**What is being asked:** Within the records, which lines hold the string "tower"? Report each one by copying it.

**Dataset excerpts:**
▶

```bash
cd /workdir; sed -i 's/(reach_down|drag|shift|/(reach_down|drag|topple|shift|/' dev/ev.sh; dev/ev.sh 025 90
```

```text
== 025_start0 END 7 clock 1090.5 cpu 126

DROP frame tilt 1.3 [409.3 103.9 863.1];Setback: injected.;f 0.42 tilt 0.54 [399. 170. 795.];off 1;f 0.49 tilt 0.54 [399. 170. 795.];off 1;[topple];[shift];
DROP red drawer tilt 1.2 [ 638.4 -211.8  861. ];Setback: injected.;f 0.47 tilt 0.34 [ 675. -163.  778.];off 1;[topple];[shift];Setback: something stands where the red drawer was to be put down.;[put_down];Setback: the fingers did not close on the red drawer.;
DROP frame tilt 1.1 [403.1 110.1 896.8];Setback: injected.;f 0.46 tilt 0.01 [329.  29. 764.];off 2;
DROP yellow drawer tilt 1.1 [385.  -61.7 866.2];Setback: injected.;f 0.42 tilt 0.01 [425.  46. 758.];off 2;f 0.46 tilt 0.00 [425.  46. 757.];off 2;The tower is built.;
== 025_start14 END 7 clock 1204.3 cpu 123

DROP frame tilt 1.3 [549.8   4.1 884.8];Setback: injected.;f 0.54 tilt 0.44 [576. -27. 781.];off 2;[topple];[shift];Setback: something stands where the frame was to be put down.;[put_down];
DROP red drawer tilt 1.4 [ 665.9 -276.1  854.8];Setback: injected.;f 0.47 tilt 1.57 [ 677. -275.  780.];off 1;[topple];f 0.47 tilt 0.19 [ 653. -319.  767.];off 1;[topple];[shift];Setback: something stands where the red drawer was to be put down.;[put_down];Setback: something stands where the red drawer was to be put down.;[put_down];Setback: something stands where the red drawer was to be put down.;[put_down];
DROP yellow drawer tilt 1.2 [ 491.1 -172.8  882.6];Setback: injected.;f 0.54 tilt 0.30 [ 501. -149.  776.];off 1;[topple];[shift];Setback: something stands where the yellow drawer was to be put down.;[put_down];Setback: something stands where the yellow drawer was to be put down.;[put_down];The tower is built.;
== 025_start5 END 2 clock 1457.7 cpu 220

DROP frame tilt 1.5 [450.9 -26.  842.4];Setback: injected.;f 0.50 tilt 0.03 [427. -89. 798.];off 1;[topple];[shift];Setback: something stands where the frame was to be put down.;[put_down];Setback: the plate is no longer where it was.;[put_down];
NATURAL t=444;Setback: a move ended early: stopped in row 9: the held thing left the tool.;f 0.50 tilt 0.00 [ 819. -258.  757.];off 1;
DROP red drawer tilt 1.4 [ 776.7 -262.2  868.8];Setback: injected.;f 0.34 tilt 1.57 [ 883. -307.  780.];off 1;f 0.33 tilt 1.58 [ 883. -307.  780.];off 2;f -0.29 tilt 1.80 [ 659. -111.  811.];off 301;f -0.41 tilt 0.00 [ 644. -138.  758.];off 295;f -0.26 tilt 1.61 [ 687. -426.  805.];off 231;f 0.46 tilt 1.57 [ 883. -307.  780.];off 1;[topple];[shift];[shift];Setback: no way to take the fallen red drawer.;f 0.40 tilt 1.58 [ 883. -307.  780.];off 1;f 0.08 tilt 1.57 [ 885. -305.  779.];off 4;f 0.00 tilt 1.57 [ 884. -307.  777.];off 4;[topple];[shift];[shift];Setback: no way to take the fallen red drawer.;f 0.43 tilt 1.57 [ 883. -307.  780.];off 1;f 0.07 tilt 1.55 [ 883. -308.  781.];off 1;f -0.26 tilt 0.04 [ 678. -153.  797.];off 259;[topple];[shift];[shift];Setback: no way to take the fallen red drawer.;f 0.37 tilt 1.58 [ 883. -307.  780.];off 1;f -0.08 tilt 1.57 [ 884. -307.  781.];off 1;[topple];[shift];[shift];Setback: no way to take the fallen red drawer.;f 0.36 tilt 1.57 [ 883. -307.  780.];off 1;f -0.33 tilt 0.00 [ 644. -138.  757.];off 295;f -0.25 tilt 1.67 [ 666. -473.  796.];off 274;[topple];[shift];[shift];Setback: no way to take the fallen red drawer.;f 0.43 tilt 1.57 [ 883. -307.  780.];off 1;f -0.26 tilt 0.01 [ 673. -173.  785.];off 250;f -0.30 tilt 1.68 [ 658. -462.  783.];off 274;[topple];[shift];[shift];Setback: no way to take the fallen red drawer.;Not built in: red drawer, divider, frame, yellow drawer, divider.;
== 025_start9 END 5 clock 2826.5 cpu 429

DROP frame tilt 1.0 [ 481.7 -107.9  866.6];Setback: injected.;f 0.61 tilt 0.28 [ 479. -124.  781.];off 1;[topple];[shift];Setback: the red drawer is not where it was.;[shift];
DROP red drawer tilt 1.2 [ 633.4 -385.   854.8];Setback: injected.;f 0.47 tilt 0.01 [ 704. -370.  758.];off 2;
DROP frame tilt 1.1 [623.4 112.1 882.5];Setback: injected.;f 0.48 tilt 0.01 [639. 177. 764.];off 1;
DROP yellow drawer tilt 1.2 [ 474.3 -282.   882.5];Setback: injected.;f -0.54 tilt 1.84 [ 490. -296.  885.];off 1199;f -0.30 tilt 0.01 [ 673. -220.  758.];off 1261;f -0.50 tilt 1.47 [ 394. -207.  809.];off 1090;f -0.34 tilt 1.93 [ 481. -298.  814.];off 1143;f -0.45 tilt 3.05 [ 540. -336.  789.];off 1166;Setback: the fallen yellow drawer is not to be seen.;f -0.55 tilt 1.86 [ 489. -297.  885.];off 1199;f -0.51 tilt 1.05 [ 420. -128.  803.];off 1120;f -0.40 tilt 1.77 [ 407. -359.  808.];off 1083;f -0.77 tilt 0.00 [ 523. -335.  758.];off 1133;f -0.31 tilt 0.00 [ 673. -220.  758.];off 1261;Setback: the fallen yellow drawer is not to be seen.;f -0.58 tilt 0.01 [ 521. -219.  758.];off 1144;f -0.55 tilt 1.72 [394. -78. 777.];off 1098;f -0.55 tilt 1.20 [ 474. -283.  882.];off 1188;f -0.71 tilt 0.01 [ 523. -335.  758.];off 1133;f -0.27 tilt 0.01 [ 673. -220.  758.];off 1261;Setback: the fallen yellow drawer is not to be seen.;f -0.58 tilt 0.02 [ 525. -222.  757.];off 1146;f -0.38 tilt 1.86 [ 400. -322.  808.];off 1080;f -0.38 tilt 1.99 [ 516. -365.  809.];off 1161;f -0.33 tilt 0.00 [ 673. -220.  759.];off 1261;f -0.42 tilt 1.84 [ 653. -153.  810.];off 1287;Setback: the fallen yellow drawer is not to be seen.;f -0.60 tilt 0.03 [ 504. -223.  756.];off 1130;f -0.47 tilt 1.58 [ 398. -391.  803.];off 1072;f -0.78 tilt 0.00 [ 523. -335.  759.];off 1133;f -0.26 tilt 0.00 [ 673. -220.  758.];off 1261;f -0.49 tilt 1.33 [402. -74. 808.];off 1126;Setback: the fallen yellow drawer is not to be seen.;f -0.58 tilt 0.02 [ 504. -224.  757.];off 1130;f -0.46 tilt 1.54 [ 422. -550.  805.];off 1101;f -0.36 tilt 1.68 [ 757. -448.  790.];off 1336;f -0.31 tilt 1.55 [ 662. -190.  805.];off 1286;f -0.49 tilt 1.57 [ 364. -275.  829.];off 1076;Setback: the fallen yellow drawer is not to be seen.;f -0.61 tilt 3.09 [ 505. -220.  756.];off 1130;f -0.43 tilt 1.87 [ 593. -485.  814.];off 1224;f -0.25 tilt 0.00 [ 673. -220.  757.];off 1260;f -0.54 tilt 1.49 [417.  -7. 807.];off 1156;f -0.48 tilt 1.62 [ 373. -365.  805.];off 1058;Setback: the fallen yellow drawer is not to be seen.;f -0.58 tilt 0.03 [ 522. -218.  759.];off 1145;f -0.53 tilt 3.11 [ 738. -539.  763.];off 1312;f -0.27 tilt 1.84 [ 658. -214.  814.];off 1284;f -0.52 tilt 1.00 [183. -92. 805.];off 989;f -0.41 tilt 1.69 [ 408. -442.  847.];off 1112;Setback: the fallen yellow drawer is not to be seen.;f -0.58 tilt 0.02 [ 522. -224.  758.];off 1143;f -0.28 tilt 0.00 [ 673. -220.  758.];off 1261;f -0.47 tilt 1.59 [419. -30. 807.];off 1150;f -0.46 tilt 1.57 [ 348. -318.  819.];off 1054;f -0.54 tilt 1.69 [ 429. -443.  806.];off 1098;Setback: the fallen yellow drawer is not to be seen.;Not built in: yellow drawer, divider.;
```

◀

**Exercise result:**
DROP yellow drawer tilt 1.1 [385.  -61.7 866.2];Setback: injected.;f 0.42 tilt 0.01 [425.  46. 758.];off 2;f 0.46 tilt 0.00 [425.  46. 757.];off 2;The tower is built.;
DROP yellow drawer tilt 1.2 [ 491.1 -172.8  882.6];Setback: injected.;f 0.54 tilt 0.30 [ 501. -149.  776.];off 1;[topple];[shift];Setback: something stands where the yellow drawer was to be put down.;[put_down];Setback: something stands where the yellow drawer was to be put down.;[put_down];The tower is built.;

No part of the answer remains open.